BT : Rich Londoners hire new breed of housing agents

Business Times - 18 Aug 2010

Rich Londoners hire new breed of housing agents

(LONDON) Beverley Kirby gave up trying to buy a house on her own in London's Chelsea area after twice getting burned by owners reneging on agreements to sell to her. The night before Ms Kirby was due to sign for one £4.5 million (S$9.5 million) house a year ago, she was trumped by an offer that was £500,000 higher. The aborted deal cost her £4,000 in fees and left her with a few months to vacate the apartment she had sold.

'I was getting desperate,' said Ms Kirby, who bought and sold seven other homes previously with her former husband. 'There was madness in the market. People had no ethics at all.'

That experience, along with the surge in prices for a dwindling number of top-end properties for sale, led Ms Kirby to hire Robert Bailey, a type of broker known as a buying agent. Mr Bailey is one of several hundred operators in a field that barely existed in the UK 15 years ago. He found her a home that wasn't advertised. Ms Kirby moved into it in early April after Mr Bailey helped her carry out refurbishments and get planning consent to use the top of the garage as a roof terrace.

The agents are a response to a flaw in the British real estate system that favours sellers, said Phil Spencer, who hosts property-search shows on UK television with fellow agent, Kirstie Allsopp. Typically, potential UK homebuyers register with 'estate agents', who show them properties but are ultimately paid by the sellers.

In the United States, both buyers and sellers usually hire brokers, though only the sellers pay commission. These fees are shared by both sets of brokers. 'A buyer has nobody to help them with the biggest financial decision of their life,' said Mr Spencer, 40.

The new breed of advisers charge the potential purchaser a retainer plus commissions of as much as 2.75 per cent of the sale price. It's a cottage industry largely used by the wealthy because it's too expensive for most people with budgets of less than about £500,000.

Buying agents have proliferated in the luxury markets of London and southern England as a weaker pound lured overseas investors. They do everything from locating the home and negotiating the price, to arranging legal and survey work and researching potential pitfalls such as noisy neighbours. They are prized largely for speeding up the process to reduce the chance of getting 'gazumped', a British term for being trumped by a higher bid before signing contracts.

'Over the past five years especially, there has been a quadrupling in the number of buying agents in the prime central London market and their numbers increase all the time,' said Noel de Keyzer, head of house sales at broker Savills plc's Sloane Street branch in the city.

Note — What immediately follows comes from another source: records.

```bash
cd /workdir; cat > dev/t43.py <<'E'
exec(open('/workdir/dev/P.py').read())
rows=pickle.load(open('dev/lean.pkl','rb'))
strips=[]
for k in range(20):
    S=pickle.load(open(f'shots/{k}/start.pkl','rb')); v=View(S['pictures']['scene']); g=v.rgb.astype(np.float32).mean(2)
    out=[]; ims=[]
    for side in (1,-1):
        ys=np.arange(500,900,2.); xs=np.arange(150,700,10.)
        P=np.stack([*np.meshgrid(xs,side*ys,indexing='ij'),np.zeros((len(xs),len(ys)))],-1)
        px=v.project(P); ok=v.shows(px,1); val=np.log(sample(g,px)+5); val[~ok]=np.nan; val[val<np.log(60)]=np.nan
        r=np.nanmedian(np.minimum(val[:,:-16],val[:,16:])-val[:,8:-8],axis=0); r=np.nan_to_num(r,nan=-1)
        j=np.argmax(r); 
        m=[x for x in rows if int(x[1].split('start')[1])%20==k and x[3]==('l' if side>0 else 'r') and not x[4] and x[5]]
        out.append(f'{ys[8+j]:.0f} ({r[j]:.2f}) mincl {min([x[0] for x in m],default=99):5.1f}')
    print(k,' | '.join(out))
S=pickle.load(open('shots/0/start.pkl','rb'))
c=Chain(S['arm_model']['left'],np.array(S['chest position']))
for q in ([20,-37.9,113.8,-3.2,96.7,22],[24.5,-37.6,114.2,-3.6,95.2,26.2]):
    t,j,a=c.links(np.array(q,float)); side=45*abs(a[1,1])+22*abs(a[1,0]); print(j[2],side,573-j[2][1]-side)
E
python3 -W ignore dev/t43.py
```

There are fewer luxury properties for sale in prime London neighbourhoods even as demand is rising. Residential purchases in the Westminster and Kensington & Chelsea boroughs, where average house prices exceed £1.3 million, are down 23 per cent from the average since 1996, according to London Central Portfolio Ltd, which buys and manages prime rental property investments.

About 100 properties worth at least £20 million have been purchased since 2006 - a category that's less than 10 per cent of the prime central London market. Most deals of that size are now handled by buying agents, Mr de Keyzer said. The scarcity of prime homes for sale lifted prices in central London by 23 per cent since a year-long slump ended in March 2009, Knight Frank LLP estimates.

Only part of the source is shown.